A universal granular method to breakdown text for modeling

My gut feeling is one thing but,

Is there a way to breakdown text into the most granular form that can be applied to any model? (For instance IOB, tagging, tokens etc?)

hey @Joanna if i understand correctly, your question is fundamentally about the manner in which we tokenize raw text into tokens right? for example, BERT uses a WordPiece tokenizer that can be used for all downstream tasks, provided some alignment between the tokens and labels is given for tasks like NER.

there’s a nice walkthrough the various tokenization strategies that are employed in transformers here: Summary of the tokenizers — transformers 4.5.0.dev0 documentation

Thank you @lewtun this is really helpful and straight forward.

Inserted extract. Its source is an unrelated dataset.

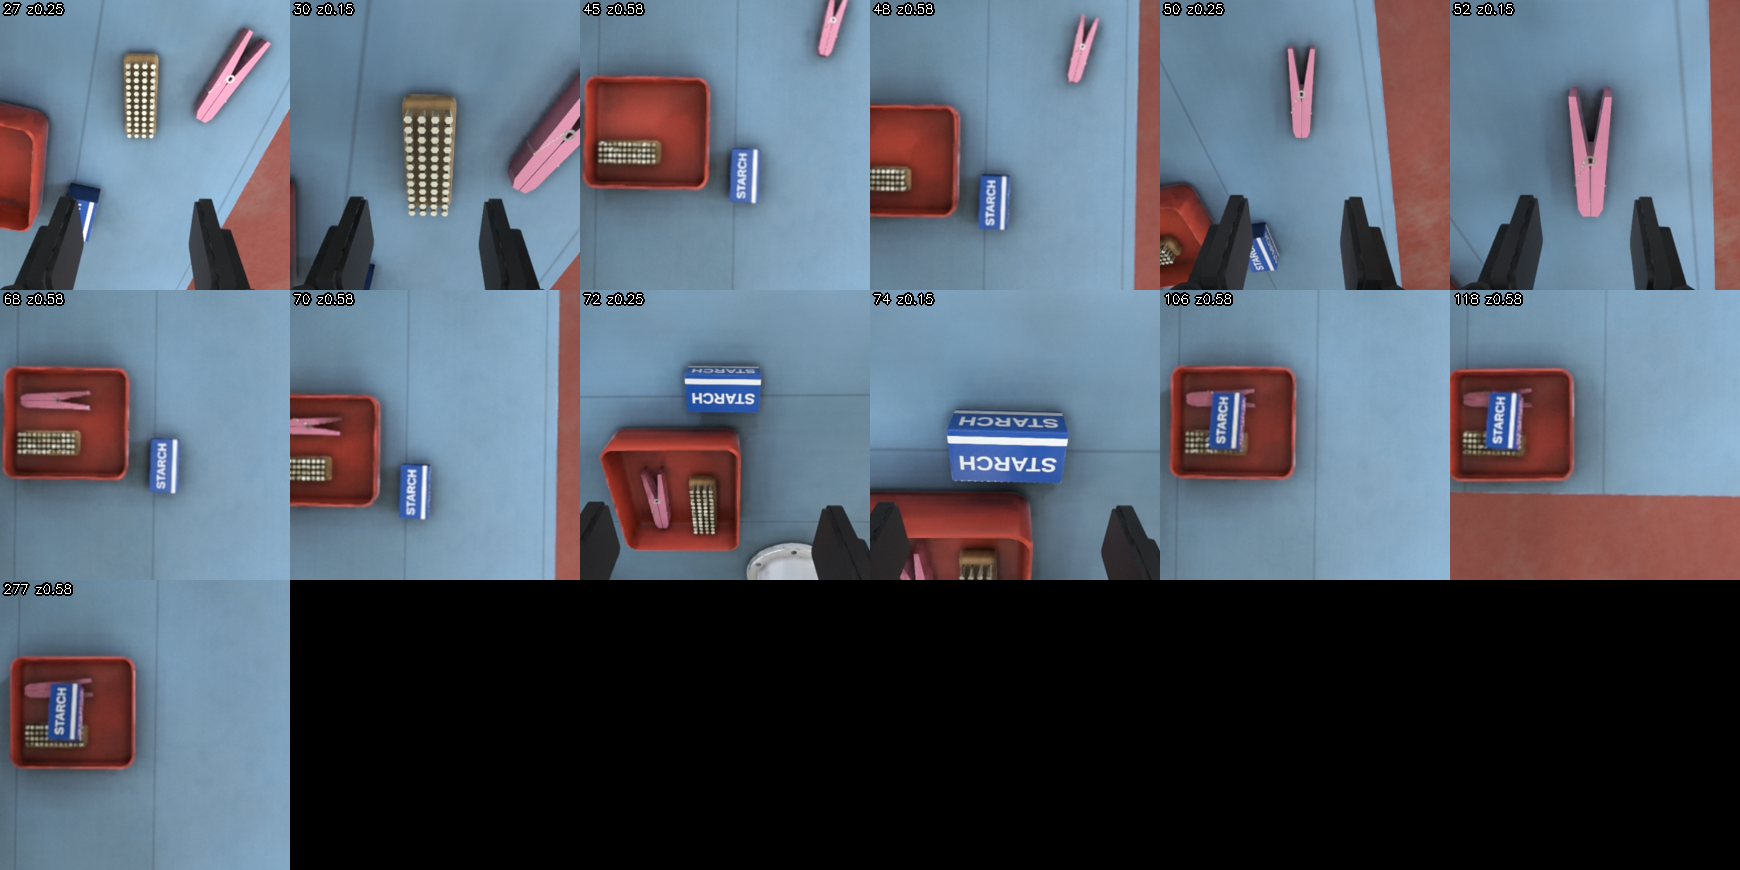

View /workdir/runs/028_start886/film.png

Depending on the goal and purpose of processing text, do you think tokenizing one way could then be passed into a NLTK, spaCy, or HuggingFace model? Or breaking down text into some format to move through/across multiple models from various software libraries? (thank you again, I have so much respect for Hugging Face!)

this idea of having interoperable tokenizers is an interesting one, although there’s a lot more involved when interfacing with the API of each framework and tokenization doesn’t seem to be the bottleneck across them. you might be interested in checking out the :hugs: Tokenizers library (link) which is framework-agnostic and quite versatile

Thank you, what do you think would be the bottleneck?

as far as interoperability across frameworks is concerned, here’s a few examples that i’ve personally ran into before:

  • training a model in one framework (e.g. transformers) and re-using it in another (e.g. scikit-learn)
  • using components from one framework in another, e.g. using components from transformers or spacy inside scikit-learn pipelines

for approaches that try to address these issues, you might find ONNX and [tokenwiser](GitHub - koaning/tokenwiser: Bag of, not words, but tricks!) of interest.